About the Author: Joseph Rigert was born on a farm in Beaverton, Oregon, in 1931, the oldest in a family of thirteen children. He received a B.A. in journalism from the University of Oregon, and an M.A. from Georgetown University. He began his career in journalism as editor of a high school newspaper; he has since gone the long route as a copy boy, U.S. Navy photographer, Congressional press secretary, news editor for a weekly, staff writer for a wire service, reporter, and finally city editor of the Minneapolis Tribune. He and his wife helped establish the Open Door Society of Minnesota, a voluntary organization interested in interracial adoptions.

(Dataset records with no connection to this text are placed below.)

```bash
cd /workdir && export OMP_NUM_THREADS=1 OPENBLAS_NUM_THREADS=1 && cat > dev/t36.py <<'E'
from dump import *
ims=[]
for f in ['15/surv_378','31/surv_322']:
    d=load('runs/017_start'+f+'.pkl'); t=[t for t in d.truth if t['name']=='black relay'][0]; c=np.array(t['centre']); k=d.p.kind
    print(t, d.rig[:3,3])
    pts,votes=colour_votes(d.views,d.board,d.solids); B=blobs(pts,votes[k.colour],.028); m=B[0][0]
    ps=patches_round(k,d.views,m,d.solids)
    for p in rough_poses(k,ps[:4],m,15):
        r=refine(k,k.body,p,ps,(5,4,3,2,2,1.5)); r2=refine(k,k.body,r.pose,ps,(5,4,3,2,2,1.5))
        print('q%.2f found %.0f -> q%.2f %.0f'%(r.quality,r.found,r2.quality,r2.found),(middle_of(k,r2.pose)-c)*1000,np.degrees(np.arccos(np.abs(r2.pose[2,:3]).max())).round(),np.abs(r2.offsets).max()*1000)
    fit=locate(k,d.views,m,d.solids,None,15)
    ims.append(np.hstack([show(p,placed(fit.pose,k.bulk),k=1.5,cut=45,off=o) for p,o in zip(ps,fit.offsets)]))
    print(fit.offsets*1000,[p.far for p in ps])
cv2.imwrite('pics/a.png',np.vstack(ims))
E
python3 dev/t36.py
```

Joe married Janice Cecelia Larson in 1956 and they began the proud and happy acquisition of a family of eight children. Their co-authored column on their family experiences, “All Together,” ran in the Minneapolis Tribune and made them and the kids local celebrities. Joe wrote this book over a period of about a year on weekends, at nights and on vacation time, writing in a third-floor nook of their sixty-year-old house, with Jan and the kids supplying coffee and encouragement.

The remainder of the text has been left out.